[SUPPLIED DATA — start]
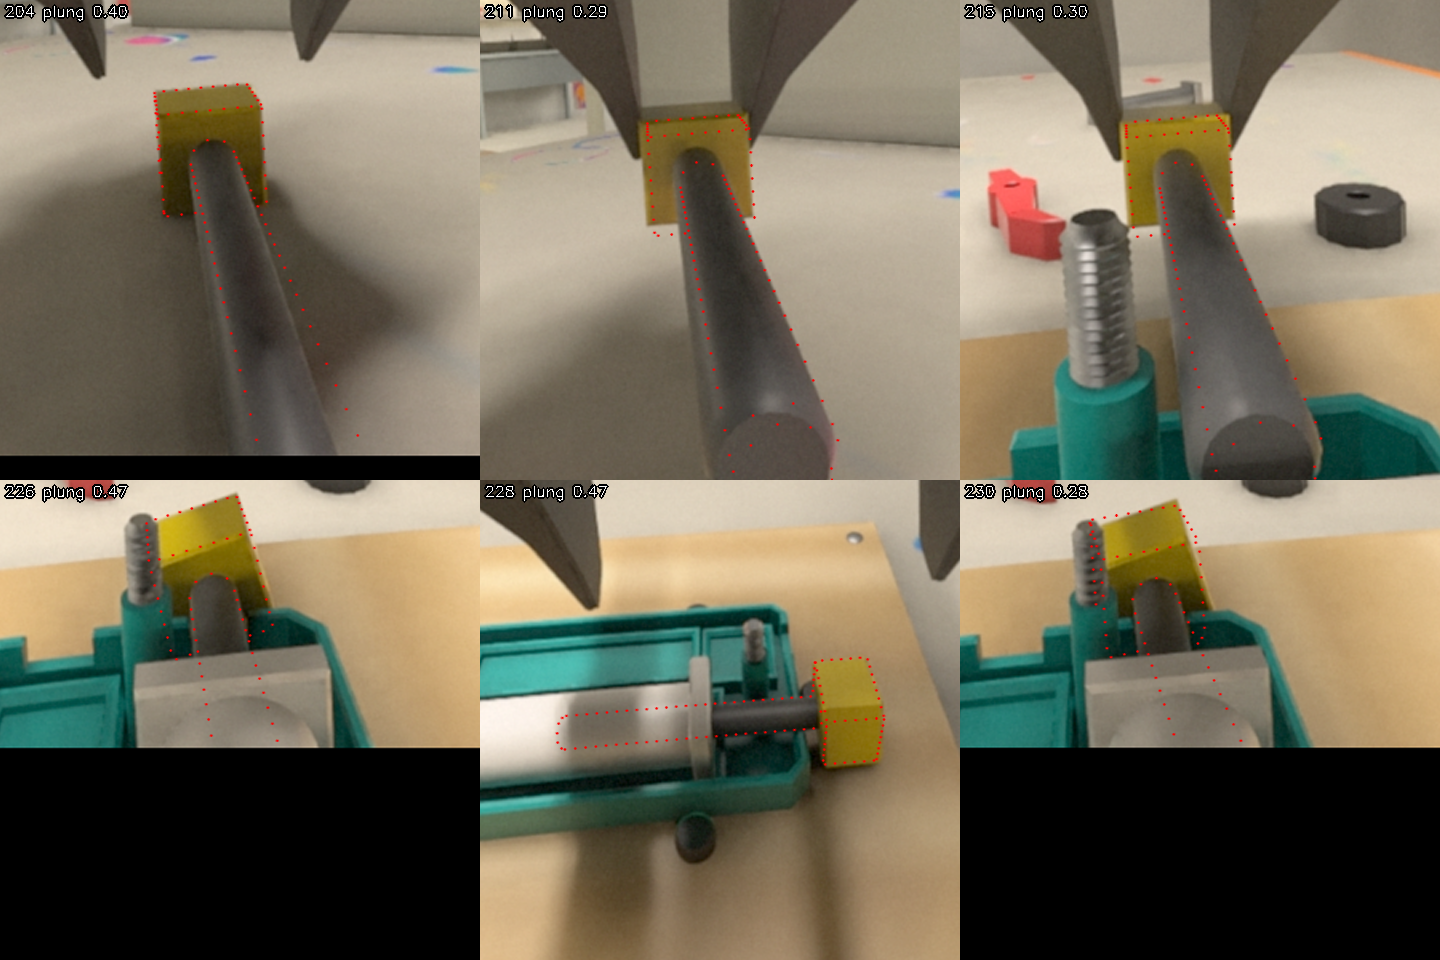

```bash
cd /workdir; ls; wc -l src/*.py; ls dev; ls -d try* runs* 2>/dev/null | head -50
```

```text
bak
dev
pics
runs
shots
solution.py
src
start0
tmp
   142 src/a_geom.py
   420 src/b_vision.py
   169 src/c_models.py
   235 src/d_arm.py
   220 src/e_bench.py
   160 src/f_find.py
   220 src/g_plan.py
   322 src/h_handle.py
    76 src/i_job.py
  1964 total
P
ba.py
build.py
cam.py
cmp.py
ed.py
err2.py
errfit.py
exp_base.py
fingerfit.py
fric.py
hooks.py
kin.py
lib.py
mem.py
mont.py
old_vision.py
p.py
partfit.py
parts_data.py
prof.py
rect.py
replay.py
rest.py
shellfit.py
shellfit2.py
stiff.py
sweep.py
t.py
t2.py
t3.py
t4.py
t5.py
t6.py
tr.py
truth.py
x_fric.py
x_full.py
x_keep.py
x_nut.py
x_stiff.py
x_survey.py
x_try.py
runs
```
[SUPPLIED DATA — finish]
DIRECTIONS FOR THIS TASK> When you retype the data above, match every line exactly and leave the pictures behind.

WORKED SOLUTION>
```bash
cd /workdir; ls; wc -l src/*.py; ls dev; ls -d try* runs* 2>/dev/null | head -50
```

```text
bak
dev
pics
runs
shots
solution.py
src
start0
tmp
   142 src/a_geom.py
   420 src/b_vision.py
   169 src/c_models.py
   235 src/d_arm.py
   220 src/e_bench.py
   160 src/f_find.py
   220 src/g_plan.py
   322 src/h_handle.py
    76 src/i_job.py
  1964 total
P
ba.py
build.py
cam.py
cmp.py
ed.py
err2.py
errfit.py
exp_base.py
fingerfit.py
fric.py
hooks.py
kin.py
lib.py
mem.py
mont.py
old_vision.py
p.py
partfit.py
parts_data.py
prof.py
rect.py
replay.py
rest.py
shellfit.py
shellfit2.py
stiff.py
sweep.py
t.py
t2.py
t3.py
t4.py
t5.py
t6.py
tr.py
truth.py
x_fric.py
x_full.py
x_keep.py
x_nut.py
x_stiff.py
x_survey.py
x_try.py
runs
```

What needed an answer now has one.